When you have 4, 5 or 6 different crews at the same event, covering it from every possible side of the building, on top of adjacent buildings and all looking for the same story, finding different angles can be just a wee bit tricky. The most obvious angle to a story like this is the reaction story. But I guess in a way it's all reaction, so it's really to what level each crew gathers reaction and from whom. And no matter how much you plan ahead, you never really know what exactly you are going to get.
Lenslinger detailed his duty of having David Griffin all wired for sound, while holding the box that was wired to the building, while allowing his mother Griffin to push the button setting off the company's first ever blast in it's home town.

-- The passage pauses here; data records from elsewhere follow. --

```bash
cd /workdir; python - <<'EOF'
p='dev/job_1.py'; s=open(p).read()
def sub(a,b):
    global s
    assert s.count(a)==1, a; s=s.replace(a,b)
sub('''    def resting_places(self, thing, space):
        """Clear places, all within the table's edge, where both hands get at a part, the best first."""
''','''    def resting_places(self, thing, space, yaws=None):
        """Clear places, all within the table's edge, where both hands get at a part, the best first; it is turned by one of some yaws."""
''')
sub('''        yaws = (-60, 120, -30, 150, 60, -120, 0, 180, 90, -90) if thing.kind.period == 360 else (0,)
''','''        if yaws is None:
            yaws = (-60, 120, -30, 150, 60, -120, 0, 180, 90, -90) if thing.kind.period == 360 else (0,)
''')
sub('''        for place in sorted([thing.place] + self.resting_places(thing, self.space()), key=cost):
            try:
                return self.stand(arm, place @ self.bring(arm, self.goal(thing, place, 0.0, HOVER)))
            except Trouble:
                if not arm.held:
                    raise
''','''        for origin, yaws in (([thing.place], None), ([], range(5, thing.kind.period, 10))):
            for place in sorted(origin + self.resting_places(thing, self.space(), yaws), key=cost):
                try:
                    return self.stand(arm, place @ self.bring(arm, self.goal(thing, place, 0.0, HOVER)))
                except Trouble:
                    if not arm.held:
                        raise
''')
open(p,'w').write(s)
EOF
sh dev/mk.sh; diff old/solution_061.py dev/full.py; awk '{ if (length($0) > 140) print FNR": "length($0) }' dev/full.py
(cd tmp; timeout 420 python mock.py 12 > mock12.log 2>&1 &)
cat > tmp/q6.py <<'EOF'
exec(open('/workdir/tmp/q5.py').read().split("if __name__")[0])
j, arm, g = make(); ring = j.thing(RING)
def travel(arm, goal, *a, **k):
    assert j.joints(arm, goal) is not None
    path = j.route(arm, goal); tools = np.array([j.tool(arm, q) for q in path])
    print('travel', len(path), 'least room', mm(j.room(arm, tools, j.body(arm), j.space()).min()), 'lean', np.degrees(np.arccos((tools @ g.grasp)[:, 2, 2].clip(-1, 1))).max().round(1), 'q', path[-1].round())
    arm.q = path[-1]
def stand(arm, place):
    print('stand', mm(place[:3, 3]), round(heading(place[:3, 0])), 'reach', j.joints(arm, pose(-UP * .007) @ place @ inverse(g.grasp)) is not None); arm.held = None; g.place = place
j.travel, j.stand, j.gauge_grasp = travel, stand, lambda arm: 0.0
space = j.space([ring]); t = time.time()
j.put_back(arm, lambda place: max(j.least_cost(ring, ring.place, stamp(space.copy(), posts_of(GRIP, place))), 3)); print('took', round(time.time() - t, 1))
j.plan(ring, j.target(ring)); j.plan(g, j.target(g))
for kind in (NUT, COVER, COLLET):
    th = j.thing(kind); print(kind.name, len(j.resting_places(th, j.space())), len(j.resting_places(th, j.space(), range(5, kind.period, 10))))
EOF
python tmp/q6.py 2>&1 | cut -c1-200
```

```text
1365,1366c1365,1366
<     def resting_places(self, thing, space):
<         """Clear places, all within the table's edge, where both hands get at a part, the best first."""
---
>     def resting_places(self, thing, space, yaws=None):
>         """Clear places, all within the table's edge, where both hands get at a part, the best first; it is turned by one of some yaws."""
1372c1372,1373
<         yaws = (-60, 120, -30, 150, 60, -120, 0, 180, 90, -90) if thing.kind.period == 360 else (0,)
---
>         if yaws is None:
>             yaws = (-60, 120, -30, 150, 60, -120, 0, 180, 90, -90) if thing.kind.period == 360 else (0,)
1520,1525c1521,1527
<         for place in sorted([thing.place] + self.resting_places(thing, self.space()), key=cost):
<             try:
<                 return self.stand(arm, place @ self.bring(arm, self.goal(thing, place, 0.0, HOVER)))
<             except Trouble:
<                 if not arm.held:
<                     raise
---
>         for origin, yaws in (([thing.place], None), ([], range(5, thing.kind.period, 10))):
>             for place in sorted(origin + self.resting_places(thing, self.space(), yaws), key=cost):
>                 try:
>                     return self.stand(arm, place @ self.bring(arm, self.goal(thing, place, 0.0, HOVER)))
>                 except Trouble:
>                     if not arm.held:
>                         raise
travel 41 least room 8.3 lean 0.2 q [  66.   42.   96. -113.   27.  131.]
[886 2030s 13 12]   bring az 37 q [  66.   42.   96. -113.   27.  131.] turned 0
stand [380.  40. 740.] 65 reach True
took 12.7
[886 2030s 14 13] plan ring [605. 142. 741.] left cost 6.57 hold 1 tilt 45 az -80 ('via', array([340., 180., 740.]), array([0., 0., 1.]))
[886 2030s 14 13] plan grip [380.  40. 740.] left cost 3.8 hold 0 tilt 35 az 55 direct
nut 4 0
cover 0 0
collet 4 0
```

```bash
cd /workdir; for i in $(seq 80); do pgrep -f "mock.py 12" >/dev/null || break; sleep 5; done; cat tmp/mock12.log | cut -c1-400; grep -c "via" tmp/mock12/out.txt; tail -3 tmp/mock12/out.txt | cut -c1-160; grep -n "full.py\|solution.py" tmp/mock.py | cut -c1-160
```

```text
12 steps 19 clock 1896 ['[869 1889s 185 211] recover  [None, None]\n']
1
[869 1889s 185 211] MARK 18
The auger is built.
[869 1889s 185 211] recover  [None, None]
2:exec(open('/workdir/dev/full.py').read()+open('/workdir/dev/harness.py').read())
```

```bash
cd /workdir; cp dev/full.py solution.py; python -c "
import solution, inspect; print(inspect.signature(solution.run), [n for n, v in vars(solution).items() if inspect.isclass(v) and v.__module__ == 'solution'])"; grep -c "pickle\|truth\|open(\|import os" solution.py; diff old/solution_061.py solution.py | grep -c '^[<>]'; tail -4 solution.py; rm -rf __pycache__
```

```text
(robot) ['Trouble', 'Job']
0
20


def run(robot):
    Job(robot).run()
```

Ms Griffin had worked at the, now defunct, company whose building she was imploding, yet her time with the company pre-dates this building by almost 2 decades!
I myself was after the nuts and bolts of the story. In other words, WHO, WHAT, WHERE, WHEN, WHY AND HOW for the whole event. I found some older folks who worked in the building. I found some kids poised and ready to cover their ears and strecth their eyeballs wide open in exhuberence. And I found a man who helped build the building some 33 years ago.
And after it was all done I picked up where Stewart left off, as the matriarch of DH Griffin got her first close up look at the newly leveled building.
And then the elder David Griffin joined her, awed at the site of a "mighty fine pile of steel."
As we all worked the crowd, we all found these little angles for our individual stories. We all saw different things that appealed to our video appetites that we hoped would feed yours.
I didn't take too many pictures on my quest to find and gather the perfect nuts and bolts....but I did get to shoot a short bit of video on my handy, dandy, digital camera while my pro cam was locked down on a nice reaction shot.